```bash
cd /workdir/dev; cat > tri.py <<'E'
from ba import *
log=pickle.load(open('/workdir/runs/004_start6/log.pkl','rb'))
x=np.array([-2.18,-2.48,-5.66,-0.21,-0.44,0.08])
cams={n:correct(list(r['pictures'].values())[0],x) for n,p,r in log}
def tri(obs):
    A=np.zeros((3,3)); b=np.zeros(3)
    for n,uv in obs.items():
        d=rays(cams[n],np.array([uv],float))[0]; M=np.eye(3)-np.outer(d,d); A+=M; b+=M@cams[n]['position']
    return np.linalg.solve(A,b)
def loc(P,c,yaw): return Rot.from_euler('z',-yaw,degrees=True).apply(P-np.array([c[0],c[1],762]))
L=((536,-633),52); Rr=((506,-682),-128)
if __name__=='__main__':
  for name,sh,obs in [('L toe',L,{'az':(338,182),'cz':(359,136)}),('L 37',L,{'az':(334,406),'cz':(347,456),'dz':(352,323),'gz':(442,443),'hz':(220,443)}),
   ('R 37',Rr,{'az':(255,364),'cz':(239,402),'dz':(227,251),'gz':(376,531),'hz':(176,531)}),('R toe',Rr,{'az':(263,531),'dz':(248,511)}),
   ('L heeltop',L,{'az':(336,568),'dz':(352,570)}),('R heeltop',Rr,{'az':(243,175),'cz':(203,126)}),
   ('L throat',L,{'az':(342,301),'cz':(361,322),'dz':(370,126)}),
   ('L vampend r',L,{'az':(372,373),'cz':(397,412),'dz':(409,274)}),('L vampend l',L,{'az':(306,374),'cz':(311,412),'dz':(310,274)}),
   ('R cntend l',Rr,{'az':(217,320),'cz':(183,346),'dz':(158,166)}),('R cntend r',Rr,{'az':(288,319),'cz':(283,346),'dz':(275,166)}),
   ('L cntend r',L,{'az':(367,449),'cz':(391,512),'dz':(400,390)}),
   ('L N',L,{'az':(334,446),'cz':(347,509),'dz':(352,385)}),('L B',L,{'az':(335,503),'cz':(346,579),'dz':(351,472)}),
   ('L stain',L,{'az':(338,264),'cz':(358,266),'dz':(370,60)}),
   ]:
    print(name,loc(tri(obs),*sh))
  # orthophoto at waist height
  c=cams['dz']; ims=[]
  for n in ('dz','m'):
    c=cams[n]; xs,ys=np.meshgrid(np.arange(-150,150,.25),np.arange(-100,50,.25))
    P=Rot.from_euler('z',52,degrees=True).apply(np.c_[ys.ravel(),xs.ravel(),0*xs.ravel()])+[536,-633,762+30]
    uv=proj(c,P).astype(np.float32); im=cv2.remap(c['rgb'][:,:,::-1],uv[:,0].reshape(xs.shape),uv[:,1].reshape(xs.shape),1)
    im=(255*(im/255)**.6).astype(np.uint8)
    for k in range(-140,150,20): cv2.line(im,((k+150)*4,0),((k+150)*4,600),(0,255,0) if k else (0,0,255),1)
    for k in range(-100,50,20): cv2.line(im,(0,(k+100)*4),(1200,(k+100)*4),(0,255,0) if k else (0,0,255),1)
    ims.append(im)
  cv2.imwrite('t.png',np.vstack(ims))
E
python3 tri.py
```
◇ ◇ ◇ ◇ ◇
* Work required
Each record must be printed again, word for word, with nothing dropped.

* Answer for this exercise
```bash
cd /workdir/dev; cat > tri.py <<'E'
from ba import *
log=pickle.load(open('/workdir/runs/004_start6/log.pkl','rb'))
x=np.array([-2.18,-2.48,-5.66,-0.21,-0.44,0.08])
cams={n:correct(list(r['pictures'].values())[0],x) for n,p,r in log}
def tri(obs):
    A=np.zeros((3,3)); b=np.zeros(3)
    for n,uv in obs.items():
        d=rays(cams[n],np.array([uv],float))[0]; M=np.eye(3)-np.outer(d,d); A+=M; b+=M@cams[n]['position']
    return np.linalg.solve(A,b)
def loc(P,c,yaw): return Rot.from_euler('z',-yaw,degrees=True).apply(P-np.array([c[0],c[1],762]))
L=((536,-633),52); Rr=((506,-682),-128)
if __name__=='__main__':
  for name,sh,obs in [('L toe',L,{'az':(338,182),'cz':(359,136)}),('L 37',L,{'az':(334,406),'cz':(347,456),'dz':(352,323),'gz':(442,443),'hz':(220,443)}),
   ('R 37',Rr,{'az':(255,364),'cz':(239,402),'dz':(227,251),'gz':(376,531),'hz':(176,531)}),('R toe',Rr,{'az':(263,531),'dz':(248,511)}),
   ('L heeltop',L,{'az':(336,568),'dz':(352,570)}),('R heeltop',Rr,{'az':(243,175),'cz':(203,126)}),
   ('L throat',L,{'az':(342,301),'cz':(361,322),'dz':(370,126)}),
   ('L vampend r',L,{'az':(372,373),'cz':(397,412),'dz':(409,274)}),('L vampend l',L,{'az':(306,374),'cz':(311,412),'dz':(310,274)}),
   ('R cntend l',Rr,{'az':(217,320),'cz':(183,346),'dz':(158,166)}),('R cntend r',Rr,{'az':(288,319),'cz':(283,346),'dz':(275,166)}),
   ('L cntend r',L,{'az':(367,449),'cz':(391,512),'dz':(400,390)}),
   ('L N',L,{'az':(334,446),'cz':(347,509),'dz':(352,385)}),('L B',L,{'az':(335,503),'cz':(346,579),'dz':(351,472)}),
   ('L stain',L,{'az':(338,264),'cz':(358,266),'dz':(370,60)}),
   ]:
    print(name,loc(tri(obs),*sh))
  # orthophoto at waist height
  c=cams['dz']; ims=[]
  for n in ('dz','m'):
    c=cams[n]; xs,ys=np.meshgrid(np.arange(-150,150,.25),np.arange(-100,50,.25))
    P=Rot.from_euler('z',52,degrees=True).apply(np.c_[ys.ravel(),xs.ravel(),0*xs.ravel()])+[536,-633,762+30]
    uv=proj(c,P).astype(np.float32); im=cv2.remap(c['rgb'][:,:,::-1],uv[:,0].reshape(xs.shape),uv[:,1].reshape(xs.shape),1)
    im=(255*(im/255)**.6).astype(np.uint8)
    for k in range(-140,150,20): cv2.line(im,((k+150)*4,0),((k+150)*4,600),(0,255,0) if k else (0,0,255),1)
    for k in range(-100,50,20): cv2.line(im,(0,(k+100)*4),(1200,(k+100)*4),(0,255,0) if k else (0,0,255),1)
    ims.append(im)
  cv2.imwrite('t.png',np.vstack(ims))
E
python3 tri.py
```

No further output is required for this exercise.